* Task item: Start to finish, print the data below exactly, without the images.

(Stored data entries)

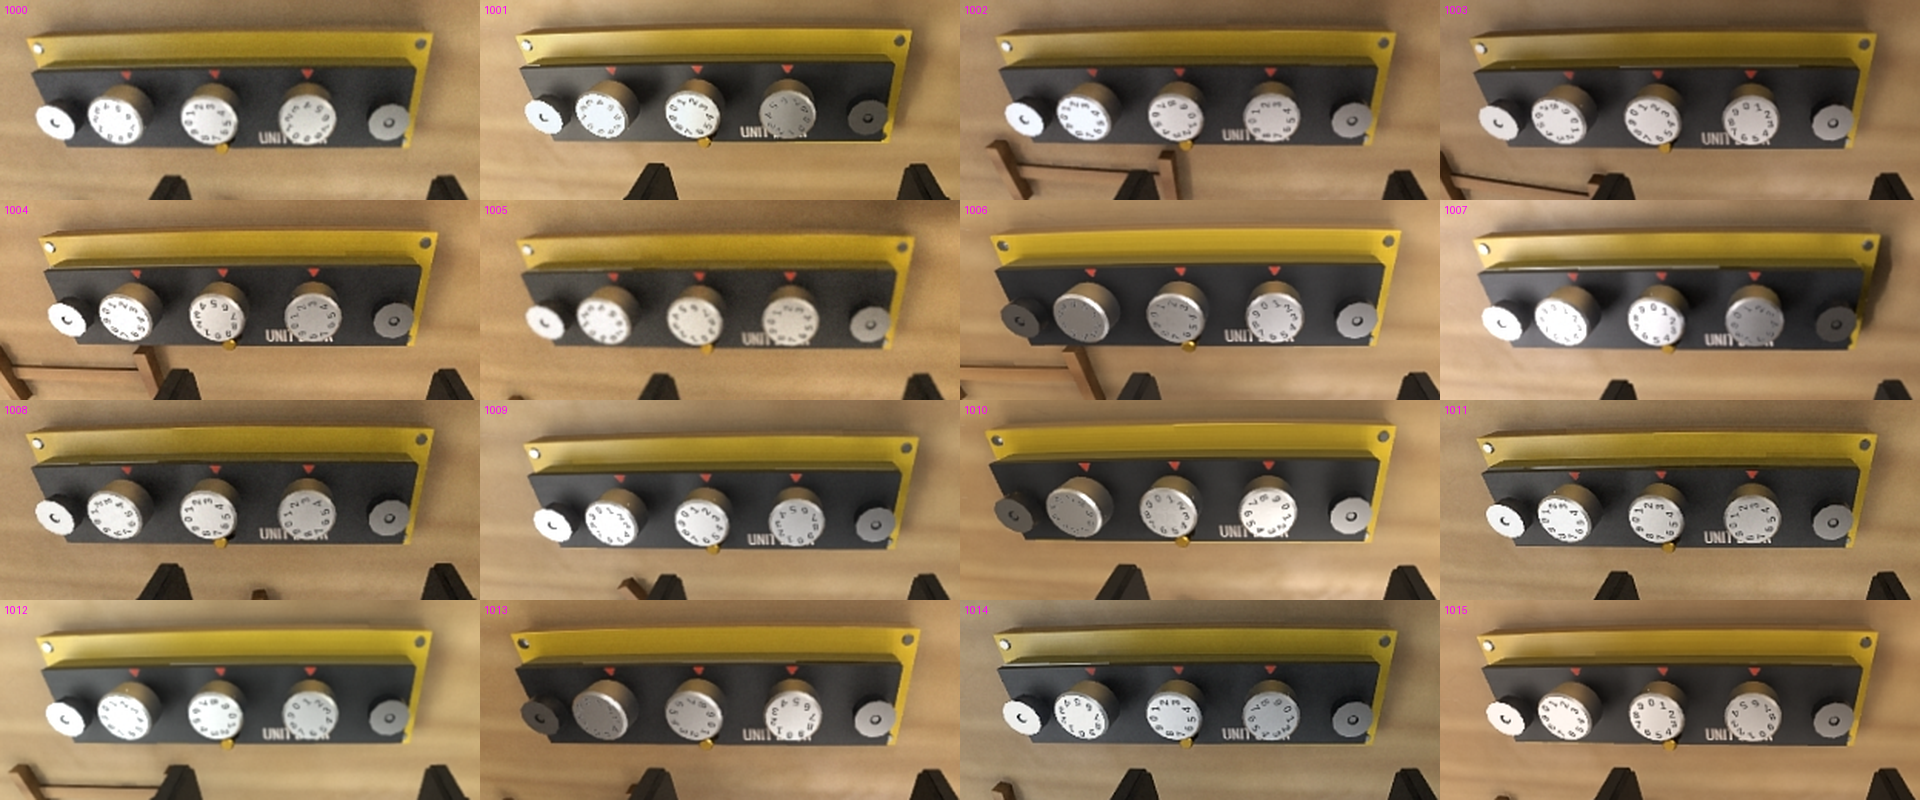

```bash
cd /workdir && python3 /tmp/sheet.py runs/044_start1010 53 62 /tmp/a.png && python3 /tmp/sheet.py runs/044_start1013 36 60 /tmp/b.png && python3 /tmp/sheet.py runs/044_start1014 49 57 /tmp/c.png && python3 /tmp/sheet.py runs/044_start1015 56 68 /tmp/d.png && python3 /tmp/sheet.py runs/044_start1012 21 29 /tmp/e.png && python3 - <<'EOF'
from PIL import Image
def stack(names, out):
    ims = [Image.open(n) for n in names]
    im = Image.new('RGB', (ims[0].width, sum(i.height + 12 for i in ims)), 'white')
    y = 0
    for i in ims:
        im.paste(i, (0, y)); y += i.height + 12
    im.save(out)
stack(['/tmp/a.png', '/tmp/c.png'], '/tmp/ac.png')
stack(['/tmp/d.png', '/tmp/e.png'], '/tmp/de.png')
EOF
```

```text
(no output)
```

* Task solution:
```bash
cd /workdir && python3 /tmp/sheet.py runs/044_start1010 53 62 /tmp/a.png && python3 /tmp/sheet.py runs/044_start1013 36 60 /tmp/b.png && python3 /tmp/sheet.py runs/044_start1014 49 57 /tmp/c.png && python3 /tmp/sheet.py runs/044_start1015 56 68 /tmp/d.png && python3 /tmp/sheet.py runs/044_start1012 21 29 /tmp/e.png && python3 - <<'EOF'
from PIL import Image
def stack(names, out):
    ims = [Image.open(n) for n in names]
    im = Image.new('RGB', (ims[0].width, sum(i.height + 12 for i in ims)), 'white')
    y = 0
    for i in ims:
        im.paste(i, (0, y)); y += i.height + 12
    im.save(out)
stack(['/tmp/a.png', '/tmp/c.png'], '/tmp/ac.png')
stack(['/tmp/d.png', '/tmp/e.png'], '/tmp/de.png')
EOF
```

```text
(no output)
```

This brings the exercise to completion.